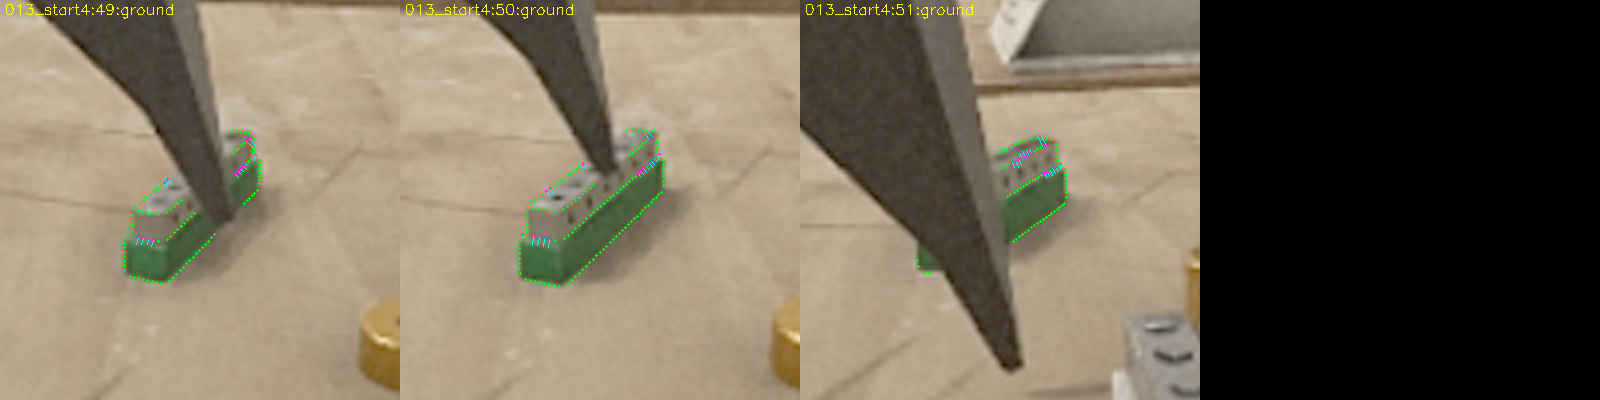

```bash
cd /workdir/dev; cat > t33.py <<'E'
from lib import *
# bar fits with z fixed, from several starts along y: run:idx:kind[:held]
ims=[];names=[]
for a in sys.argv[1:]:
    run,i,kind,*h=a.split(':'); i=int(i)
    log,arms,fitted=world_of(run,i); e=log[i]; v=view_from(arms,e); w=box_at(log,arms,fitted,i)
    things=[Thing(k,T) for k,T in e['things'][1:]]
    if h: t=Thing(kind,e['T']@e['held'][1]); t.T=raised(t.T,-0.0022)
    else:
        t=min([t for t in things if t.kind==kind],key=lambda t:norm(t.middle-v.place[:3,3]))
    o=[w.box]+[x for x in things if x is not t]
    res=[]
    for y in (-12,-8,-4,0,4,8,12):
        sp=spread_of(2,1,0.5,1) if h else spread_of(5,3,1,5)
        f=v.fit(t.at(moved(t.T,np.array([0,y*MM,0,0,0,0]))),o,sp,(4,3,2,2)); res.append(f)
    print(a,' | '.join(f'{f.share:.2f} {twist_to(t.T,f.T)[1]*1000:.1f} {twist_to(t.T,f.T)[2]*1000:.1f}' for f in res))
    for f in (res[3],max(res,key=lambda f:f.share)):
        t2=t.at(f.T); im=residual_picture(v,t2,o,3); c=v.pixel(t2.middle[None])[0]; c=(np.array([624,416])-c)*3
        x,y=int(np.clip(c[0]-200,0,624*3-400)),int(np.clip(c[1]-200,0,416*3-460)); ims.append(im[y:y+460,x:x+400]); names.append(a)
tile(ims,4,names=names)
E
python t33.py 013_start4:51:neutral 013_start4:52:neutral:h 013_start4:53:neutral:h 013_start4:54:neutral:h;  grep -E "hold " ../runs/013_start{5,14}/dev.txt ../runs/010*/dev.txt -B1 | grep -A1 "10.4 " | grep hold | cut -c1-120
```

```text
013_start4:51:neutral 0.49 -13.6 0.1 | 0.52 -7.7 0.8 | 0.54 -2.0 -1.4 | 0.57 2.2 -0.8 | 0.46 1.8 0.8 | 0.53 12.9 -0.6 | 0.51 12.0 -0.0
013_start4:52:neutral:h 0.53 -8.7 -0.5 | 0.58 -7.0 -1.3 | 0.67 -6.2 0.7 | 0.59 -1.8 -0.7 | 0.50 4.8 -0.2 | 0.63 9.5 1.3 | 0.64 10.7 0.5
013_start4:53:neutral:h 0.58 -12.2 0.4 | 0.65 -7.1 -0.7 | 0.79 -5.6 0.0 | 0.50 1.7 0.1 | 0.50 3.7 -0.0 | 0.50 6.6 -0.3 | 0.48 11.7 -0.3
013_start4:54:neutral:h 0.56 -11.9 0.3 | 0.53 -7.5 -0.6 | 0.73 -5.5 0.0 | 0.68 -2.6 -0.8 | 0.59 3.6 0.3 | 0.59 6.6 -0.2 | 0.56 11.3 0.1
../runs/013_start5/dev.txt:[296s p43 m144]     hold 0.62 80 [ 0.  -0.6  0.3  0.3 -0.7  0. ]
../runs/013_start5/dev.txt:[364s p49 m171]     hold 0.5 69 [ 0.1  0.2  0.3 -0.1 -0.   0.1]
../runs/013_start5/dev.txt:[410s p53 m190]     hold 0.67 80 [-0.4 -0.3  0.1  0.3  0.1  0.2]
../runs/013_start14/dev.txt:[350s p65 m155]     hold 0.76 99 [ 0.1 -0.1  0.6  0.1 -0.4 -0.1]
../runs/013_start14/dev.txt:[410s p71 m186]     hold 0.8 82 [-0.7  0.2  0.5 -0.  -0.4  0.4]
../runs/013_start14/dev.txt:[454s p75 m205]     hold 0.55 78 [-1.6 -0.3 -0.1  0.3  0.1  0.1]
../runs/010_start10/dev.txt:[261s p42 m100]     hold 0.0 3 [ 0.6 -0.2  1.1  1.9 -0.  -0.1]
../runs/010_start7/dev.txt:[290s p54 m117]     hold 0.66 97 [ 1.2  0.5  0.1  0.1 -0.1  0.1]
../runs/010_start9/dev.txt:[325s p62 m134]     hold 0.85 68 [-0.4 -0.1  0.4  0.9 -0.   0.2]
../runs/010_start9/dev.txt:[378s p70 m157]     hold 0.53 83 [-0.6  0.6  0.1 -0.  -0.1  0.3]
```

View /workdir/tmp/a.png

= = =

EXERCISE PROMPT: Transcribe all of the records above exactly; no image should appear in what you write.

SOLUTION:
```bash
cd /workdir/dev; cat > t33.py <<'E'
from lib import *
# bar fits with z fixed, from several starts along y: run:idx:kind[:held]
ims=[];names=[]
for a in sys.argv[1:]:
    run,i,kind,*h=a.split(':'); i=int(i)
    log,arms,fitted=world_of(run,i); e=log[i]; v=view_from(arms,e); w=box_at(log,arms,fitted,i)
    things=[Thing(k,T) for k,T in e['things'][1:]]
    if h: t=Thing(kind,e['T']@e['held'][1]); t.T=raised(t.T,-0.0022)
    else:
        t=min([t for t in things if t.kind==kind],key=lambda t:norm(t.middle-v.place[:3,3]))
    o=[w.box]+[x for x in things if x is not t]
    res=[]
    for y in (-12,-8,-4,0,4,8,12):
        sp=spread_of(2,1,0.5,1) if h else spread_of(5,3,1,5)
        f=v.fit(t.at(moved(t.T,np.array([0,y*MM,0,0,0,0]))),o,sp,(4,3,2,2)); res.append(f)
    print(a,' | '.join(f'{f.share:.2f} {twist_to(t.T,f.T)[1]*1000:.1f} {twist_to(t.T,f.T)[2]*1000:.1f}' for f in res))
    for f in (res[3],max(res,key=lambda f:f.share)):
        t2=t.at(f.T); im=residual_picture(v,t2,o,3); c=v.pixel(t2.middle[None])[0]; c=(np.array([624,416])-c)*3
        x,y=int(np.clip(c[0]-200,0,624*3-400)),int(np.clip(c[1]-200,0,416*3-460)); ims.append(im[y:y+460,x:x+400]); names.append(a)
tile(ims,4,names=names)
E
python t33.py 013_start4:51:neutral 013_start4:52:neutral:h 013_start4:53:neutral:h 013_start4:54:neutral:h;  grep -E "hold " ../runs/013_start{5,14}/dev.txt ../runs/010*/dev.txt -B1 | grep -A1 "10.4 " | grep hold | cut -c1-120
```

```text
013_start4:51:neutral 0.49 -13.6 0.1 | 0.52 -7.7 0.8 | 0.54 -2.0 -1.4 | 0.57 2.2 -0.8 | 0.46 1.8 0.8 | 0.53 12.9 -0.6 | 0.51 12.0 -0.0
013_start4:52:neutral:h 0.53 -8.7 -0.5 | 0.58 -7.0 -1.3 | 0.67 -6.2 0.7 | 0.59 -1.8 -0.7 | 0.50 4.8 -0.2 | 0.63 9.5 1.3 | 0.64 10.7 0.5
013_start4:53:neutral:h 0.58 -12.2 0.4 | 0.65 -7.1 -0.7 | 0.79 -5.6 0.0 | 0.50 1.7 0.1 | 0.50 3.7 -0.0 | 0.50 6.6 -0.3 | 0.48 11.7 -0.3
013_start4:54:neutral:h 0.56 -11.9 0.3 | 0.53 -7.5 -0.6 | 0.73 -5.5 0.0 | 0.68 -2.6 -0.8 | 0.59 3.6 0.3 | 0.59 6.6 -0.2 | 0.56 11.3 0.1
../runs/013_start5/dev.txt:[296s p43 m144]     hold 0.62 80 [ 0.  -0.6  0.3  0.3 -0.7  0. ]
../runs/013_start5/dev.txt:[364s p49 m171]     hold 0.5 69 [ 0.1  0.2  0.3 -0.1 -0.   0.1]
../runs/013_start5/dev.txt:[410s p53 m190]     hold 0.67 80 [-0.4 -0.3  0.1  0.3  0.1  0.2]
../runs/013_start14/dev.txt:[350s p65 m155]     hold 0.76 99 [ 0.1 -0.1  0.6  0.1 -0.4 -0.1]
../runs/013_start14/dev.txt:[410s p71 m186]     hold 0.8 82 [-0.7  0.2  0.5 -0.  -0.4  0.4]
../runs/013_start14/dev.txt:[454s p75 m205]     hold 0.55 78 [-1.6 -0.3 -0.1  0.3  0.1  0.1]
../runs/010_start10/dev.txt:[261s p42 m100]     hold 0.0 3 [ 0.6 -0.2  1.1  1.9 -0.  -0.1]
../runs/010_start7/dev.txt:[290s p54 m117]     hold 0.66 97 [ 1.2  0.5  0.1  0.1 -0.1  0.1]
../runs/010_start9/dev.txt:[325s p62 m134]     hold 0.85 68 [-0.4 -0.1  0.4  0.9 -0.   0.2]
../runs/010_start9/dev.txt:[378s p70 m157]     hold 0.53 83 [-0.6  0.6  0.1 -0.  -0.1  0.3]
```

View /workdir/tmp/a.png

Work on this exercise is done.